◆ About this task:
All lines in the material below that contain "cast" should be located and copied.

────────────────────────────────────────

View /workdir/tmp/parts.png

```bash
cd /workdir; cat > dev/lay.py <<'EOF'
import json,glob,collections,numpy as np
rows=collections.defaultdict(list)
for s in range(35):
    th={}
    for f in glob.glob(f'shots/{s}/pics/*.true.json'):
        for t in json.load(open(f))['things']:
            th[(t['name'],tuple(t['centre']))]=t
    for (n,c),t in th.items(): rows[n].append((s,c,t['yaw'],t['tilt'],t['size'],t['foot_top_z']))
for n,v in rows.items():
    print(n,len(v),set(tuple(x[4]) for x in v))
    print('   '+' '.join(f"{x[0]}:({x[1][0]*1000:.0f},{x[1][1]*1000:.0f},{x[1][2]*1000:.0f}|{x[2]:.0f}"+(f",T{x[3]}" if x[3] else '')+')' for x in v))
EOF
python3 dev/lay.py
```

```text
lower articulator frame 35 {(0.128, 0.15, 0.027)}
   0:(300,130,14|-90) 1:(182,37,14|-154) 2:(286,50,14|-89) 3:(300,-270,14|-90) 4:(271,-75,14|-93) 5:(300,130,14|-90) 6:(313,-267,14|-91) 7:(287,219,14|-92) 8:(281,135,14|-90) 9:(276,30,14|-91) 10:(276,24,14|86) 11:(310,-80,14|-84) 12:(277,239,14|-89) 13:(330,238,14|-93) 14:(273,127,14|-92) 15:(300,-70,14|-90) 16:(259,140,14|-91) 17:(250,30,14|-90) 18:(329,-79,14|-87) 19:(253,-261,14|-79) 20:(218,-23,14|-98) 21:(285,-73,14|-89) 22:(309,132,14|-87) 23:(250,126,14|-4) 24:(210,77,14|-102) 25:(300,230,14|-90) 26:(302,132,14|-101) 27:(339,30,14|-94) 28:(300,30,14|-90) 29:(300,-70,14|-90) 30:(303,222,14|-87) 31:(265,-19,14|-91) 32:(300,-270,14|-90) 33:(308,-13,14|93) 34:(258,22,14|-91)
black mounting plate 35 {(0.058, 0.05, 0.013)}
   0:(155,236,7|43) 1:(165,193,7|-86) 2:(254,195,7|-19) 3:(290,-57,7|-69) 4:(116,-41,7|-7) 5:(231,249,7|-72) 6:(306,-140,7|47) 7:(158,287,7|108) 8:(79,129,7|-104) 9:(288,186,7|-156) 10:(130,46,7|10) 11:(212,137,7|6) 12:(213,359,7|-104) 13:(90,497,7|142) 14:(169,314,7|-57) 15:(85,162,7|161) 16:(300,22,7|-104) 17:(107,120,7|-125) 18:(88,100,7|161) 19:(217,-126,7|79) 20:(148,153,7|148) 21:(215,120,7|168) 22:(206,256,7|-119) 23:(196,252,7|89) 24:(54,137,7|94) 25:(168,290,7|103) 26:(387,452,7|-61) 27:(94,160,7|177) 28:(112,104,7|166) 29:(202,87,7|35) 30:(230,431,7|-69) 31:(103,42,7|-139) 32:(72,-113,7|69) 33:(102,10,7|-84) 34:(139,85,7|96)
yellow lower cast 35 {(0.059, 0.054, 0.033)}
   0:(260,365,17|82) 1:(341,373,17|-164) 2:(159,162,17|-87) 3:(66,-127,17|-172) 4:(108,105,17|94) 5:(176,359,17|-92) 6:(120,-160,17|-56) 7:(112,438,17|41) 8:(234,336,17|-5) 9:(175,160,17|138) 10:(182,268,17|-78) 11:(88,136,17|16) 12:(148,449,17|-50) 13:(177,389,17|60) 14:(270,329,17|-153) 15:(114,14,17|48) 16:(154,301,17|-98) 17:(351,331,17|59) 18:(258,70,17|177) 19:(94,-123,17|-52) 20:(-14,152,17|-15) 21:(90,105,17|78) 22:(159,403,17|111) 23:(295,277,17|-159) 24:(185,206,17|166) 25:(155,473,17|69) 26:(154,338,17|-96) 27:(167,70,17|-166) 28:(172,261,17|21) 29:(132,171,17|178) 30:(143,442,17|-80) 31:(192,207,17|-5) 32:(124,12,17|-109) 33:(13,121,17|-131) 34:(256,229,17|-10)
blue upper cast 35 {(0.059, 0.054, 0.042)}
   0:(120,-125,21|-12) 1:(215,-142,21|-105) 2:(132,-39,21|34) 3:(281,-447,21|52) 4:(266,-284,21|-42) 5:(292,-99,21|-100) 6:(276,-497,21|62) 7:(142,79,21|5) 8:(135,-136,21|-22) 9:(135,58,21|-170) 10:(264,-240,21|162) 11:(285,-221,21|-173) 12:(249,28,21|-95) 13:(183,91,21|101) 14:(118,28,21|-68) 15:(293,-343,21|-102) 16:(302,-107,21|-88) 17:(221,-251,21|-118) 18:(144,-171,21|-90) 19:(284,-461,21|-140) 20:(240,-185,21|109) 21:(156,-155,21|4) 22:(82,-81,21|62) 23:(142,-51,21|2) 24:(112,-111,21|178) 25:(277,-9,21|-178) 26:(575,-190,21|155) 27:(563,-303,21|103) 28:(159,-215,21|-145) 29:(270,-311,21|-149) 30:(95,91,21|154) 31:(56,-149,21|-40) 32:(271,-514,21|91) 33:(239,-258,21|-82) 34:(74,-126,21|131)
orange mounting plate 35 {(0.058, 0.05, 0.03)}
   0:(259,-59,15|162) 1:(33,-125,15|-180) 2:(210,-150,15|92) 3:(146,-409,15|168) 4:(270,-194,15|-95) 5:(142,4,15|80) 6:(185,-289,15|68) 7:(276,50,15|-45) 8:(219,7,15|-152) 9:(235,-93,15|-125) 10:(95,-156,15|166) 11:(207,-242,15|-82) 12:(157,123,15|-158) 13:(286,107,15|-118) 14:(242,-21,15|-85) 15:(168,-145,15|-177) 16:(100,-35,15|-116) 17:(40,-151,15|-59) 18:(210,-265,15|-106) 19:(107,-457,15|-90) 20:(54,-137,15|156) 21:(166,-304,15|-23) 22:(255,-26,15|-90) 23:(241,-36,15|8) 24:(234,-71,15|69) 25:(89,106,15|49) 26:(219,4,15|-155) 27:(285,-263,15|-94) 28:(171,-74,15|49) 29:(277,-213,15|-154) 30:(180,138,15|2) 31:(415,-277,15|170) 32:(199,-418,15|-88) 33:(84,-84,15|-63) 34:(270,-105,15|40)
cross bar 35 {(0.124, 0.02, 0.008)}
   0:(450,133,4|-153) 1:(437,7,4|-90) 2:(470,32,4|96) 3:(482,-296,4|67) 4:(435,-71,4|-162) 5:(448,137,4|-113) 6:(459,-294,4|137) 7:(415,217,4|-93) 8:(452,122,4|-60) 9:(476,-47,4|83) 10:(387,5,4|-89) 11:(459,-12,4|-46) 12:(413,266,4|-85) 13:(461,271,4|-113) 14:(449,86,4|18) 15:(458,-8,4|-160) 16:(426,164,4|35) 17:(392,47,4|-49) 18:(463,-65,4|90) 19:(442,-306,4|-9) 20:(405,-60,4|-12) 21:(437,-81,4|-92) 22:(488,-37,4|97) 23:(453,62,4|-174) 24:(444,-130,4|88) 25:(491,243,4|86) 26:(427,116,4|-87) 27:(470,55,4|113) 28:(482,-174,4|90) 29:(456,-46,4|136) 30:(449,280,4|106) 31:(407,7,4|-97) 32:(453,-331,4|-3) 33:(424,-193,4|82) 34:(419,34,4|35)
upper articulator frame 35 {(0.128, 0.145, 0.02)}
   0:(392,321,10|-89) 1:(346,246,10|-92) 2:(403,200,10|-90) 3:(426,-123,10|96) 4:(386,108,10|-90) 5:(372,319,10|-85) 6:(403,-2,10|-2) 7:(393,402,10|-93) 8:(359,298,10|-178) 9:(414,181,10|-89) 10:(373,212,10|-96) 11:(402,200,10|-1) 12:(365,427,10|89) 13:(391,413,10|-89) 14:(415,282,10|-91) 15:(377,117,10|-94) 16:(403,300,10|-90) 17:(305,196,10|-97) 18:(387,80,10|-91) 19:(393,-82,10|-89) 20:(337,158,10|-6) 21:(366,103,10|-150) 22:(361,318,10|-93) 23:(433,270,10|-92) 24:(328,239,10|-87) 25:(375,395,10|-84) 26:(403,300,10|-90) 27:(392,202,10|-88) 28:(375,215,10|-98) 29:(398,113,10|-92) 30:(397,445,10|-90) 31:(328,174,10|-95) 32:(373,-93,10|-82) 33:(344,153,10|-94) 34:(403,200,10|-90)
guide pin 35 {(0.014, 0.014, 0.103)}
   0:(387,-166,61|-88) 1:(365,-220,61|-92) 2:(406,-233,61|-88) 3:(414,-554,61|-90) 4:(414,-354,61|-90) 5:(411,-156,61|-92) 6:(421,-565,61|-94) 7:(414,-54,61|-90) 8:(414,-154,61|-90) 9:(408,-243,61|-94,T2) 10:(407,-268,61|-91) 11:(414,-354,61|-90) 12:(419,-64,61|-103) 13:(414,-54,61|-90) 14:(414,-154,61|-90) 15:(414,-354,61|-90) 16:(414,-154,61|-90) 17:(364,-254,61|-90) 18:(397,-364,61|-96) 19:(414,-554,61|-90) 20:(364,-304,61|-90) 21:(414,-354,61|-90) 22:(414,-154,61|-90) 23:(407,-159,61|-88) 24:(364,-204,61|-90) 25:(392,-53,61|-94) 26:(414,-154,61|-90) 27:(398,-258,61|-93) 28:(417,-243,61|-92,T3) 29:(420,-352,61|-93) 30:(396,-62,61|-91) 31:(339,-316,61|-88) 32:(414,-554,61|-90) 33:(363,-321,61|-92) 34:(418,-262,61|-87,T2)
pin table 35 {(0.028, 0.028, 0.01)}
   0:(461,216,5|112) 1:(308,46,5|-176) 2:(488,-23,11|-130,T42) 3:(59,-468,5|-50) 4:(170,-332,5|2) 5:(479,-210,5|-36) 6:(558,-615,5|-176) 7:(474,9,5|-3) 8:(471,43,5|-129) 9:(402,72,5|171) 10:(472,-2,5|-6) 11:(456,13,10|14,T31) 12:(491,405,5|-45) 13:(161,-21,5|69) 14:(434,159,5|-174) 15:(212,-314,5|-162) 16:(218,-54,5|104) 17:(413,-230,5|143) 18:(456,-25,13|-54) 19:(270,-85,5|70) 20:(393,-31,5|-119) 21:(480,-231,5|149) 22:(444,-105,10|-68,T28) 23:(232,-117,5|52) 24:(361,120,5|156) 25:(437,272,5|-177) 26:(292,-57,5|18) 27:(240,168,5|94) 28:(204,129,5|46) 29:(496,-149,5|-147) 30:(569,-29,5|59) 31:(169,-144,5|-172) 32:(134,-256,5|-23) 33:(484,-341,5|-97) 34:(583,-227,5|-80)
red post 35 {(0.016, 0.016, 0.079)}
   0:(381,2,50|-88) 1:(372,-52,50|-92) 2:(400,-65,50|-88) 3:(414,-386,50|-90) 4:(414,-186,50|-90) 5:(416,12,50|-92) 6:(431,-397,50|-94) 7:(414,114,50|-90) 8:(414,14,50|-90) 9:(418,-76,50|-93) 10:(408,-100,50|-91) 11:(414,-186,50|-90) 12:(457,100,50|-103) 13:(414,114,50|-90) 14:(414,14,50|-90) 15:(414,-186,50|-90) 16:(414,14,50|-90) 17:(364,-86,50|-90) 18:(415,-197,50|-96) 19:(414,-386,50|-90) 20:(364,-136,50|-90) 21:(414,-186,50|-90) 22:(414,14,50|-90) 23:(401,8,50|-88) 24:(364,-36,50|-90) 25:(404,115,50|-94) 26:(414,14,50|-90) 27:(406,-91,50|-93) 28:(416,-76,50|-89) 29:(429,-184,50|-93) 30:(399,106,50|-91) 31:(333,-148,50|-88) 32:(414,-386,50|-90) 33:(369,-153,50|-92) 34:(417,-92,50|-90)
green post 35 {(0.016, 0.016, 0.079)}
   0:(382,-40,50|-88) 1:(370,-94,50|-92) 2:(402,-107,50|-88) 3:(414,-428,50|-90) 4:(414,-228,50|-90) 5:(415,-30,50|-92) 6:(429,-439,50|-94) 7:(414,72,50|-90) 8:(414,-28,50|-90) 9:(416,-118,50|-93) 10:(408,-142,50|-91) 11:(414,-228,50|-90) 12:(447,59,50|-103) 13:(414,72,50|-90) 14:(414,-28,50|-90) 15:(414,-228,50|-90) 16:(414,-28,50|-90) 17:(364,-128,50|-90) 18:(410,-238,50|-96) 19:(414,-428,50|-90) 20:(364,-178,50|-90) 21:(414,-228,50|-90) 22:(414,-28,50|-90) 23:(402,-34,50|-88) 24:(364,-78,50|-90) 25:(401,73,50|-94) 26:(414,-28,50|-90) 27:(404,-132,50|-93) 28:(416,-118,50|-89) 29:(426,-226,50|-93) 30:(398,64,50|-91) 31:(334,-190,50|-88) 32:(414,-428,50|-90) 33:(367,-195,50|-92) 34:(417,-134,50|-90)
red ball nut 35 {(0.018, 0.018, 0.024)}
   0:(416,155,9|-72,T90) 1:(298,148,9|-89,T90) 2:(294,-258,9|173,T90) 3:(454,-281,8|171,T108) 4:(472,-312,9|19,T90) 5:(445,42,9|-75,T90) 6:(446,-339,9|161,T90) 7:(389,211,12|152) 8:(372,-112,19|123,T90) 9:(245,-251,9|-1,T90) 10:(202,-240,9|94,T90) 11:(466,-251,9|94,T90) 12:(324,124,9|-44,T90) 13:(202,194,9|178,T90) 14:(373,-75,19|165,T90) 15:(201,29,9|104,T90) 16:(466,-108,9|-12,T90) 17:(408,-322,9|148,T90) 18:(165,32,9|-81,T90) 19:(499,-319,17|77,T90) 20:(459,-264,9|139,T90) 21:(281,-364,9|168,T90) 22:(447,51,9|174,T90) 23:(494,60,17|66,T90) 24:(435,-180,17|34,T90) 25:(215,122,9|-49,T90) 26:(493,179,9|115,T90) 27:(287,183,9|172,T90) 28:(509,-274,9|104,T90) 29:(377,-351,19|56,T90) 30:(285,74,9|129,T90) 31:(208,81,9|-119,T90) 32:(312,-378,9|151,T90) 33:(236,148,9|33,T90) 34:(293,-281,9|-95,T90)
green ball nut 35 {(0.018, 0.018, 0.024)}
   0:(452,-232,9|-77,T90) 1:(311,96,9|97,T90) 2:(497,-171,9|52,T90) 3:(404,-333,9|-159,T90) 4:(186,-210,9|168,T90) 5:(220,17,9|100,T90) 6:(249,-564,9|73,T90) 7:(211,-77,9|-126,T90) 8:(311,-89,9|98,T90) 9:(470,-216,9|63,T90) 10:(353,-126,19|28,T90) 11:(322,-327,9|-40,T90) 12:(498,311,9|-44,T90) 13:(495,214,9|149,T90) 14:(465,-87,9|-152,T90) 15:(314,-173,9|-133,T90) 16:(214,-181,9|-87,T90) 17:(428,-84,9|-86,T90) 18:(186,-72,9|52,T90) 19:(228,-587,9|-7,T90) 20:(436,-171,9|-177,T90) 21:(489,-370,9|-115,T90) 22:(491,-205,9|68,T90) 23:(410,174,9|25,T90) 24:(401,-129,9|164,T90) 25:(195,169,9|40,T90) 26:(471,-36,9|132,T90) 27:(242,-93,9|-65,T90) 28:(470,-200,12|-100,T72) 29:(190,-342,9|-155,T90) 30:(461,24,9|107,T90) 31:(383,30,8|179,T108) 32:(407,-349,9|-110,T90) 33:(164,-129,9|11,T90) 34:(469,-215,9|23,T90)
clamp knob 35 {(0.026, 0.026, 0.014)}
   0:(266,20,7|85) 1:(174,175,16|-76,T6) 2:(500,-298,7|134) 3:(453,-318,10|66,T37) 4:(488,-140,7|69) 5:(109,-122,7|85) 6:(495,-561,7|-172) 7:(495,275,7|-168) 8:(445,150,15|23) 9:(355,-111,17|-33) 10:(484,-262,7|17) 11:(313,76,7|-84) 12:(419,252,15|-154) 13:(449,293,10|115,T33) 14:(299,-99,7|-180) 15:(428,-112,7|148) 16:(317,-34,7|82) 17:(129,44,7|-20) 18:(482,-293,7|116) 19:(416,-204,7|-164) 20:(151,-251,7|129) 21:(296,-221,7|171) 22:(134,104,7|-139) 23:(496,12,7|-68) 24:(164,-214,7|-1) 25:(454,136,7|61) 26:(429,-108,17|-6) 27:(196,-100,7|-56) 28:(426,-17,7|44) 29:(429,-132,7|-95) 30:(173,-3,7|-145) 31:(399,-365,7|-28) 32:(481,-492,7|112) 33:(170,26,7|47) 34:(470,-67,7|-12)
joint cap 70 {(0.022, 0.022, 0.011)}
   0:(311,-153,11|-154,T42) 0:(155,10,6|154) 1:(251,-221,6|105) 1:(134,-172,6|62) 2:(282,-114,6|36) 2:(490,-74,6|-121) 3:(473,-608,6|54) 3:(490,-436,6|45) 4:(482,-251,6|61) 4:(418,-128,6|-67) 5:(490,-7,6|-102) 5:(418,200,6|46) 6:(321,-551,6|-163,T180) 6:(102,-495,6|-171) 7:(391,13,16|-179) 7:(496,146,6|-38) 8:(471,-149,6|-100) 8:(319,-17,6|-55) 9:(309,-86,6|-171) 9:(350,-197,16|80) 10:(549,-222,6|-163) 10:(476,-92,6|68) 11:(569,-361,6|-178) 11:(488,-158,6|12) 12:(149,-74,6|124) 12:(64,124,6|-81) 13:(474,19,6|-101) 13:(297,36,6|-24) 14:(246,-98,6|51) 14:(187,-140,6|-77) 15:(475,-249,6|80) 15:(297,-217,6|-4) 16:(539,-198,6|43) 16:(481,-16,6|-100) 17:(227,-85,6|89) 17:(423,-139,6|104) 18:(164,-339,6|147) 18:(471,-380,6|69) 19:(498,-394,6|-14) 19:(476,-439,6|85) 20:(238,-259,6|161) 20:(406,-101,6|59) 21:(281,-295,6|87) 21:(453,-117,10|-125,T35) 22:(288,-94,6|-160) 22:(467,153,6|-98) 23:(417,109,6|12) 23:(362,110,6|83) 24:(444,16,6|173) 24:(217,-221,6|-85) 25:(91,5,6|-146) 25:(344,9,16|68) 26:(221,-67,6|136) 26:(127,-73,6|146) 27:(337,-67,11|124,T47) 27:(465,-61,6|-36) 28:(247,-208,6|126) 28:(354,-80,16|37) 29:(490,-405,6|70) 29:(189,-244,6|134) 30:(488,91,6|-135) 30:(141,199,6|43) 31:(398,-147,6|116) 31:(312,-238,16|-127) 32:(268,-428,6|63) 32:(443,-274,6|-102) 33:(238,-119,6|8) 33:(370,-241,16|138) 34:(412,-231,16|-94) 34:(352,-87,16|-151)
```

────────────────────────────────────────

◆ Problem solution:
yellow lower cast 35 {(0.059, 0.054, 0.033)}
blue upper cast 35 {(0.059, 0.054, 0.042)}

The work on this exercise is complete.